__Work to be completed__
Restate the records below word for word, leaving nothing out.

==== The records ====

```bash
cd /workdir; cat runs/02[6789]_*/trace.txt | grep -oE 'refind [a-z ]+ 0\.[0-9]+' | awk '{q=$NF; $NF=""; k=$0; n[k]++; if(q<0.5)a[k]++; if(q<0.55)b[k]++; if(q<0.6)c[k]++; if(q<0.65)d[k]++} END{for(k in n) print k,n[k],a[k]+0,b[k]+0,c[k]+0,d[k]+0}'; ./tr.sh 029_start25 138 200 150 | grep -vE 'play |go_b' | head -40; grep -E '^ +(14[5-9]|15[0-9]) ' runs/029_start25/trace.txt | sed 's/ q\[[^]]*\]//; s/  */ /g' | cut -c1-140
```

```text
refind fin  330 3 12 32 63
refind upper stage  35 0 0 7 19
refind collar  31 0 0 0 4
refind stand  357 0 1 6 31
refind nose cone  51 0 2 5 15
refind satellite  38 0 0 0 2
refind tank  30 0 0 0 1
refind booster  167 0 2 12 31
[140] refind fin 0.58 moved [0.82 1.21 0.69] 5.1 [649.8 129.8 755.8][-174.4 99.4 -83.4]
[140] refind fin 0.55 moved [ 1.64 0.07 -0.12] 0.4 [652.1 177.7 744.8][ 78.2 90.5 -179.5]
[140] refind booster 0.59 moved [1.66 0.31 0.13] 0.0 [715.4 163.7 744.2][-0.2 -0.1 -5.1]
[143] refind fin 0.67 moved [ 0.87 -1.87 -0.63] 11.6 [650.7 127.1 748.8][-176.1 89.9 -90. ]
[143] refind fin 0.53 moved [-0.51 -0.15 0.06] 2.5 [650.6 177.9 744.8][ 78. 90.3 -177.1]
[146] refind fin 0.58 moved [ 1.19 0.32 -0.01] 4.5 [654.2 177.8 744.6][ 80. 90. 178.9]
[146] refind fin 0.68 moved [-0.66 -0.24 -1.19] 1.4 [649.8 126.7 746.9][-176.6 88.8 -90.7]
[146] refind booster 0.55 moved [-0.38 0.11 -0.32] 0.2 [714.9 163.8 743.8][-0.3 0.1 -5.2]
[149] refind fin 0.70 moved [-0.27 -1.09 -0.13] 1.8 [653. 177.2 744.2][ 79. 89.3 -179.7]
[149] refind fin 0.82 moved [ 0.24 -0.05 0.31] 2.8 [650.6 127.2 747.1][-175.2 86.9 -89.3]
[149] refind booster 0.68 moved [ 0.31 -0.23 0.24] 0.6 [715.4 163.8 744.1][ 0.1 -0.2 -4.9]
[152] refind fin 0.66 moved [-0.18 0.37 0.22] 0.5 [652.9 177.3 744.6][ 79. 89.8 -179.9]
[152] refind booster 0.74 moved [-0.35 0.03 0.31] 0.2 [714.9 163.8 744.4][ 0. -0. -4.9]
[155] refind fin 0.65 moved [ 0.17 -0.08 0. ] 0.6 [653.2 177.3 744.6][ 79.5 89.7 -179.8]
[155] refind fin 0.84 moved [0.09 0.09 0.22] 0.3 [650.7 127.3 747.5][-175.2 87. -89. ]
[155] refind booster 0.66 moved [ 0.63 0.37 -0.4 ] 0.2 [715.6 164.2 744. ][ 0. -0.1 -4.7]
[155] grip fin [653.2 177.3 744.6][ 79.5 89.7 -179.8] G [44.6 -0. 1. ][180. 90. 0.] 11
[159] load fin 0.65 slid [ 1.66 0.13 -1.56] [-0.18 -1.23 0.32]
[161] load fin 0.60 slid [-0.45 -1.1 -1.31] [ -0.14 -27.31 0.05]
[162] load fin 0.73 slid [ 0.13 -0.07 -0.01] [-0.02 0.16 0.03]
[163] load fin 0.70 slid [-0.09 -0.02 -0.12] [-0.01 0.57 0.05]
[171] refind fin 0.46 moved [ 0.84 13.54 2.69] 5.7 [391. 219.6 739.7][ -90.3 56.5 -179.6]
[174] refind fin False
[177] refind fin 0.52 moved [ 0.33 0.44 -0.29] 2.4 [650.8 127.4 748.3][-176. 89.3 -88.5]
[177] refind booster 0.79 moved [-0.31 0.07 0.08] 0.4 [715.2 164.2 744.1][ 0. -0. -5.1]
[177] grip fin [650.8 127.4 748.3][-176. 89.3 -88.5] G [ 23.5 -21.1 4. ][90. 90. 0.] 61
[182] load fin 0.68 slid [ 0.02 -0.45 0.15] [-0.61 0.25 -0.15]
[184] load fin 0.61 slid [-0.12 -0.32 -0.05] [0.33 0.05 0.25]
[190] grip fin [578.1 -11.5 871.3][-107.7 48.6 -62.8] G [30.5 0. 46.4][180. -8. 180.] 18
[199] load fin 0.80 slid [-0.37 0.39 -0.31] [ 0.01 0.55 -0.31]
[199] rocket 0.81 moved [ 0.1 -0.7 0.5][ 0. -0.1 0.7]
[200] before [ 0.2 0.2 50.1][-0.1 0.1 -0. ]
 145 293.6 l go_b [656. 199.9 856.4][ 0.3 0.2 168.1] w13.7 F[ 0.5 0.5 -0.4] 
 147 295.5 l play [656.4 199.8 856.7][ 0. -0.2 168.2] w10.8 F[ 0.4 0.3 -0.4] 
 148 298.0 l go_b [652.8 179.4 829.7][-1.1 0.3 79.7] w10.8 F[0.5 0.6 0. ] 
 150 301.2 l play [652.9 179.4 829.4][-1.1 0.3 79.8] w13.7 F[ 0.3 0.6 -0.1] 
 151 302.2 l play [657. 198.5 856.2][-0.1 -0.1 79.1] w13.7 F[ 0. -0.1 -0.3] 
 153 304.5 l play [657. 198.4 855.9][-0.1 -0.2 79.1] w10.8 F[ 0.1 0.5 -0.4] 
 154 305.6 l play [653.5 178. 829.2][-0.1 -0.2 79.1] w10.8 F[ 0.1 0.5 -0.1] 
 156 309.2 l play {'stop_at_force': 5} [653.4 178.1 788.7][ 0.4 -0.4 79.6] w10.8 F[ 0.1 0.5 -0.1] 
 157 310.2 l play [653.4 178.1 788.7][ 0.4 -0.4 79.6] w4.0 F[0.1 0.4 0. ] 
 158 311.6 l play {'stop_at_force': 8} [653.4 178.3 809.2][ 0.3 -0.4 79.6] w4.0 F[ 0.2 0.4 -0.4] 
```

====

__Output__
```bash
cd /workdir; cat runs/02[6789]_*/trace.txt | grep -oE 'refind [a-z ]+ 0\.[0-9]+' | awk '{q=$NF; $NF=""; k=$0; n[k]++; if(q<0.5)a[k]++; if(q<0.55)b[k]++; if(q<0.6)c[k]++; if(q<0.65)d[k]++} END{for(k in n) print k,n[k],a[k]+0,b[k]+0,c[k]+0,d[k]+0}'; ./tr.sh 029_start25 138 200 150 | grep -vE 'play |go_b' | head -40; grep -E '^ +(14[5-9]|15[0-9]) ' runs/029_start25/trace.txt | sed 's/ q\[[^]]*\]//; s/  */ /g' | cut -c1-140
```

```text
refind fin  330 3 12 32 63
refind upper stage  35 0 0 7 19
refind collar  31 0 0 0 4
refind stand  357 0 1 6 31
refind nose cone  51 0 2 5 15
refind satellite  38 0 0 0 2
refind tank  30 0 0 0 1
refind booster  167 0 2 12 31
[140] refind fin 0.58 moved [0.82 1.21 0.69] 5.1 [649.8 129.8 755.8][-174.4 99.4 -83.4]
[140] refind fin 0.55 moved [ 1.64 0.07 -0.12] 0.4 [652.1 177.7 744.8][ 78.2 90.5 -179.5]
[140] refind booster 0.59 moved [1.66 0.31 0.13] 0.0 [715.4 163.7 744.2][-0.2 -0.1 -5.1]
[143] refind fin 0.67 moved [ 0.87 -1.87 -0.63] 11.6 [650.7 127.1 748.8][-176.1 89.9 -90. ]
[143] refind fin 0.53 moved [-0.51 -0.15 0.06] 2.5 [650.6 177.9 744.8][ 78. 90.3 -177.1]
[146] refind fin 0.58 moved [ 1.19 0.32 -0.01] 4.5 [654.2 177.8 744.6][ 80. 90. 178.9]
[146] refind fin 0.68 moved [-0.66 -0.24 -1.19] 1.4 [649.8 126.7 746.9][-176.6 88.8 -90.7]
[146] refind booster 0.55 moved [-0.38 0.11 -0.32] 0.2 [714.9 163.8 743.8][-0.3 0.1 -5.2]
[149] refind fin 0.70 moved [-0.27 -1.09 -0.13] 1.8 [653. 177.2 744.2][ 79. 89.3 -179.7]
[149] refind fin 0.82 moved [ 0.24 -0.05 0.31] 2.8 [650.6 127.2 747.1][-175.2 86.9 -89.3]
[149] refind booster 0.68 moved [ 0.31 -0.23 0.24] 0.6 [715.4 163.8 744.1][ 0.1 -0.2 -4.9]
[152] refind fin 0.66 moved [-0.18 0.37 0.22] 0.5 [652.9 177.3 744.6][ 79. 89.8 -179.9]
[152] refind booster 0.74 moved [-0.35 0.03 0.31] 0.2 [714.9 163.8 744.4][ 0. -0. -4.9]
[155] refind fin 0.65 moved [ 0.17 -0.08 0. ] 0.6 [653.2 177.3 744.6][ 79.5 89.7 -179.8]
[155] refind fin 0.84 moved [0.09 0.09 0.22] 0.3 [650.7 127.3 747.5][-175.2 87. -89. ]
[155] refind booster 0.66 moved [ 0.63 0.37 -0.4 ] 0.2 [715.6 164.2 744. ][ 0. -0.1 -4.7]
[155] grip fin [653.2 177.3 744.6][ 79.5 89.7 -179.8] G [44.6 -0. 1. ][180. 90. 0.] 11
[159] load fin 0.65 slid [ 1.66 0.13 -1.56] [-0.18 -1.23 0.32]
[161] load fin 0.60 slid [-0.45 -1.1 -1.31] [ -0.14 -27.31 0.05]
[162] load fin 0.73 slid [ 0.13 -0.07 -0.01] [-0.02 0.16 0.03]
[163] load fin 0.70 slid [-0.09 -0.02 -0.12] [-0.01 0.57 0.05]
[171] refind fin 0.46 moved [ 0.84 13.54 2.69] 5.7 [391. 219.6 739.7][ -90.3 56.5 -179.6]
[174] refind fin False
[177] refind fin 0.52 moved [ 0.33 0.44 -0.29] 2.4 [650.8 127.4 748.3][-176. 89.3 -88.5]
[177] refind booster 0.79 moved [-0.31 0.07 0.08] 0.4 [715.2 164.2 744.1][ 0. -0. -5.1]
[177] grip fin [650.8 127.4 748.3][-176. 89.3 -88.5] G [ 23.5 -21.1 4. ][90. 90. 0.] 61
[182] load fin 0.68 slid [ 0.02 -0.45 0.15] [-0.61 0.25 -0.15]
[184] load fin 0.61 slid [-0.12 -0.32 -0.05] [0.33 0.05 0.25]
[190] grip fin [578.1 -11.5 871.3][-107.7 48.6 -62.8] G [30.5 0. 46.4][180. -8. 180.] 18
[199] load fin 0.80 slid [-0.37 0.39 -0.31] [ 0.01 0.55 -0.31]
[199] rocket 0.81 moved [ 0.1 -0.7 0.5][ 0. -0.1 0.7]
[200] before [ 0.2 0.2 50.1][-0.1 0.1 -0. ]
 145 293.6 l go_b [656. 199.9 856.4][ 0.3 0.2 168.1] w13.7 F[ 0.5 0.5 -0.4] 
 147 295.5 l play [656.4 199.8 856.7][ 0. -0.2 168.2] w10.8 F[ 0.4 0.3 -0.4] 
 148 298.0 l go_b [652.8 179.4 829.7][-1.1 0.3 79.7] w10.8 F[0.5 0.6 0. ] 
 150 301.2 l play [652.9 179.4 829.4][-1.1 0.3 79.8] w13.7 F[ 0.3 0.6 -0.1] 
 151 302.2 l play [657. 198.5 856.2][-0.1 -0.1 79.1] w13.7 F[ 0. -0.1 -0.3] 
 153 304.5 l play [657. 198.4 855.9][-0.1 -0.2 79.1] w10.8 F[ 0.1 0.5 -0.4] 
 154 305.6 l play [653.5 178. 829.2][-0.1 -0.2 79.1] w10.8 F[ 0.1 0.5 -0.1] 
 156 309.2 l play {'stop_at_force': 5} [653.4 178.1 788.7][ 0.4 -0.4 79.6] w10.8 F[ 0.1 0.5 -0.1] 
 157 310.2 l play [653.4 178.1 788.7][ 0.4 -0.4 79.6] w4.0 F[0.1 0.4 0. ] 
 158 311.6 l play {'stop_at_force': 8} [653.4 178.3 809.2][ 0.3 -0.4 79.6] w4.0 F[ 0.2 0.4 -0.4] 
```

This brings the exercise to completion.